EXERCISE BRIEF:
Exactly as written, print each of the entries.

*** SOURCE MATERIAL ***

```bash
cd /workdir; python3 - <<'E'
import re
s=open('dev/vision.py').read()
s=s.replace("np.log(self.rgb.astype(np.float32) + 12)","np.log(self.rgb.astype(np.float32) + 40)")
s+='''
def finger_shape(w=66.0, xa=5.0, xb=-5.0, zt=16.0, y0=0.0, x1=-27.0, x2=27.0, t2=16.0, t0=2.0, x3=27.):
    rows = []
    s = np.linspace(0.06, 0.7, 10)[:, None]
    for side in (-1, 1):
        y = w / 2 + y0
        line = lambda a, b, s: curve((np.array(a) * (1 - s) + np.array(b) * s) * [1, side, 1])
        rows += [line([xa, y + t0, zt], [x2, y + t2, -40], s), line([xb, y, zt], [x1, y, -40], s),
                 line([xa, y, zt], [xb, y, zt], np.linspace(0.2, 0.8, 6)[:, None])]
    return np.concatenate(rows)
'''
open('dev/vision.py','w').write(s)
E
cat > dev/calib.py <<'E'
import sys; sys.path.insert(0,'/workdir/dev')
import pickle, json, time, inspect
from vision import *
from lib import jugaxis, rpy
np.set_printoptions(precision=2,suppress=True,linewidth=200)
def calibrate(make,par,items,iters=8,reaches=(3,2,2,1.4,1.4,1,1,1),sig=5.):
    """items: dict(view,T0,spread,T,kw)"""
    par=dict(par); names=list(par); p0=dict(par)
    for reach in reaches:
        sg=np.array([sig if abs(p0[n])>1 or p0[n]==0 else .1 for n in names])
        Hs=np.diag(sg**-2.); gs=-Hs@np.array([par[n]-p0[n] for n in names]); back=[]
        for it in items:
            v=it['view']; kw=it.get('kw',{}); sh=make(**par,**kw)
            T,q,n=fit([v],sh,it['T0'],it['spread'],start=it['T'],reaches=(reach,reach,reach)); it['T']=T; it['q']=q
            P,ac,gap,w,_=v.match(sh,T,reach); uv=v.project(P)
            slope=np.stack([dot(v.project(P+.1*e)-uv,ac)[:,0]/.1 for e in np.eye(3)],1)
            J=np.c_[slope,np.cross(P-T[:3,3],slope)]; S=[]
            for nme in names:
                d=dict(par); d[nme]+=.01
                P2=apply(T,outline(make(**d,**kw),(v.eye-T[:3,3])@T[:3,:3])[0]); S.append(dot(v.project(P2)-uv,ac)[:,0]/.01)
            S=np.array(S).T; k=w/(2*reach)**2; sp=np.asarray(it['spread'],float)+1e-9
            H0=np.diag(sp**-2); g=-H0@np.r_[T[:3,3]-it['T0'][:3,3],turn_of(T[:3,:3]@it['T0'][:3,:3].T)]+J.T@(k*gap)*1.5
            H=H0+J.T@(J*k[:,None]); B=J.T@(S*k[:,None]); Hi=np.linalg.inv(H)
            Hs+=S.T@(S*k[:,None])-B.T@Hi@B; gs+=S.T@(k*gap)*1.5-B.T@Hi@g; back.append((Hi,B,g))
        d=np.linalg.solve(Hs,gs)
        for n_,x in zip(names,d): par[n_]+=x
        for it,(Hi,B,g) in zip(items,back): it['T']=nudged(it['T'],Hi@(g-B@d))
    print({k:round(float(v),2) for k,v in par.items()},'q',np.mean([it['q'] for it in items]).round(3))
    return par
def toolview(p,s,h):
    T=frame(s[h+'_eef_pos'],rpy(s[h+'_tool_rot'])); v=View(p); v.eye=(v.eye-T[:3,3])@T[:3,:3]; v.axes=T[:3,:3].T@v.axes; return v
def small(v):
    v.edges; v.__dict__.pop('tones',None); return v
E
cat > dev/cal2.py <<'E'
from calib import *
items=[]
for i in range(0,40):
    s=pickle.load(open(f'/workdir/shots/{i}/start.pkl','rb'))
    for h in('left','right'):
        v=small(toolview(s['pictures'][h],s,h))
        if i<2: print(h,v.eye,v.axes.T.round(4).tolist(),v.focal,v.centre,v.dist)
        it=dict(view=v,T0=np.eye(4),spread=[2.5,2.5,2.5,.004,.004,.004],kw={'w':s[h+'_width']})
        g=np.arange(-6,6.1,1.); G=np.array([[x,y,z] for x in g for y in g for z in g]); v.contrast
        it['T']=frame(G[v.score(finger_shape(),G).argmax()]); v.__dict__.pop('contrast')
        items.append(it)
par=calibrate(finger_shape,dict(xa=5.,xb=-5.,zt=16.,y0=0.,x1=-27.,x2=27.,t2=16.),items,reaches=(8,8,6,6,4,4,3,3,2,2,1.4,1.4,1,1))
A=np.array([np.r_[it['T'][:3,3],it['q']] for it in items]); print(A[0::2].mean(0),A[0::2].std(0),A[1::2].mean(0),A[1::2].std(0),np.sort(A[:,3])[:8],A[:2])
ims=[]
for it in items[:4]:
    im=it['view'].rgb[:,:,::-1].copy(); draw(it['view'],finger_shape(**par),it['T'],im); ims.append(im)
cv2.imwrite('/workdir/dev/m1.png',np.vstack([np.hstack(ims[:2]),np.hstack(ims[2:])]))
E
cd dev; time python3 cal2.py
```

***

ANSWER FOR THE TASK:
```bash
cd /workdir; python3 - <<'E'
import re
s=open('dev/vision.py').read()
s=s.replace("np.log(self.rgb.astype(np.float32) + 12)","np.log(self.rgb.astype(np.float32) + 40)")
s+='''
def finger_shape(w=66.0, xa=5.0, xb=-5.0, zt=16.0, y0=0.0, x1=-27.0, x2=27.0, t2=16.0, t0=2.0, x3=27.):
    rows = []
    s = np.linspace(0.06, 0.7, 10)[:, None]
    for side in (-1, 1):
        y = w / 2 + y0
        line = lambda a, b, s: curve((np.array(a) * (1 - s) + np.array(b) * s) * [1, side, 1])
        rows += [line([xa, y + t0, zt], [x2, y + t2, -40], s), line([xb, y, zt], [x1, y, -40], s),
                 line([xa, y, zt], [xb, y, zt], np.linspace(0.2, 0.8, 6)[:, None])]
    return np.concatenate(rows)
'''
open('dev/vision.py','w').write(s)
E
cat > dev/calib.py <<'E'
import sys; sys.path.insert(0,'/workdir/dev')
import pickle, json, time, inspect
from vision import *
from lib import jugaxis, rpy
np.set_printoptions(precision=2,suppress=True,linewidth=200)
def calibrate(make,par,items,iters=8,reaches=(3,2,2,1.4,1.4,1,1,1),sig=5.):
    """items: dict(view,T0,spread,T,kw)"""
    par=dict(par); names=list(par); p0=dict(par)
    for reach in reaches:
        sg=np.array([sig if abs(p0[n])>1 or p0[n]==0 else .1 for n in names])
        Hs=np.diag(sg**-2.); gs=-Hs@np.array([par[n]-p0[n] for n in names]); back=[]
        for it in items:
            v=it['view']; kw=it.get('kw',{}); sh=make(**par,**kw)
            T,q,n=fit([v],sh,it['T0'],it['spread'],start=it['T'],reaches=(reach,reach,reach)); it['T']=T; it['q']=q
            P,ac,gap,w,_=v.match(sh,T,reach); uv=v.project(P)
            slope=np.stack([dot(v.project(P+.1*e)-uv,ac)[:,0]/.1 for e in np.eye(3)],1)
            J=np.c_[slope,np.cross(P-T[:3,3],slope)]; S=[]
            for nme in names:
                d=dict(par); d[nme]+=.01
                P2=apply(T,outline(make(**d,**kw),(v.eye-T[:3,3])@T[:3,:3])[0]); S.append(dot(v.project(P2)-uv,ac)[:,0]/.01)
            S=np.array(S).T; k=w/(2*reach)**2; sp=np.asarray(it['spread'],float)+1e-9
            H0=np.diag(sp**-2); g=-H0@np.r_[T[:3,3]-it['T0'][:3,3],turn_of(T[:3,:3]@it['T0'][:3,:3].T)]+J.T@(k*gap)*1.5
            H=H0+J.T@(J*k[:,None]); B=J.T@(S*k[:,None]); Hi=np.linalg.inv(H)
            Hs+=S.T@(S*k[:,None])-B.T@Hi@B; gs+=S.T@(k*gap)*1.5-B.T@Hi@g; back.append((Hi,B,g))
        d=np.linalg.solve(Hs,gs)
        for n_,x in zip(names,d): par[n_]+=x
        for it,(Hi,B,g) in zip(items,back): it['T']=nudged(it['T'],Hi@(g-B@d))
    print({k:round(float(v),2) for k,v in par.items()},'q',np.mean([it['q'] for it in items]).round(3))
    return par
def toolview(p,s,h):
    T=frame(s[h+'_eef_pos'],rpy(s[h+'_tool_rot'])); v=View(p); v.eye=(v.eye-T[:3,3])@T[:3,:3]; v.axes=T[:3,:3].T@v.axes; return v
def small(v):
    v.edges; v.__dict__.pop('tones',None); return v
E
cat > dev/cal2.py <<'E'
from calib import *
items=[]
for i in range(0,40):
    s=pickle.load(open(f'/workdir/shots/{i}/start.pkl','rb'))
    for h in('left','right'):
        v=small(toolview(s['pictures'][h],s,h))
        if i<2: print(h,v.eye,v.axes.T.round(4).tolist(),v.focal,v.centre,v.dist)
        it=dict(view=v,T0=np.eye(4),spread=[2.5,2.5,2.5,.004,.004,.004],kw={'w':s[h+'_width']})
        g=np.arange(-6,6.1,1.); G=np.array([[x,y,z] for x in g for y in g for z in g]); v.contrast
        it['T']=frame(G[v.score(finger_shape(),G).argmax()]); v.__dict__.pop('contrast')
        items.append(it)
par=calibrate(finger_shape,dict(xa=5.,xb=-5.,zt=16.,y0=0.,x1=-27.,x2=27.,t2=16.),items,reaches=(8,8,6,6,4,4,3,3,2,2,1.4,1.4,1,1))
A=np.array([np.r_[it['T'][:3,3],it['q']] for it in items]); print(A[0::2].mean(0),A[0::2].std(0),A[1::2].mean(0),A[1::2].std(0),np.sort(A[:,3])[:8],A[:2])
ims=[]
for it in items[:4]:
    im=it['view'].rgb[:,:,::-1].copy(); draw(it['view'],finger_shape(**par),it['T'],im); ims.append(im)
cv2.imwrite('/workdir/dev/m1.png',np.vstack([np.hstack(ims[:2]),np.hstack(ims[2:])]))
E
cd dev; time python3 cal2.py
```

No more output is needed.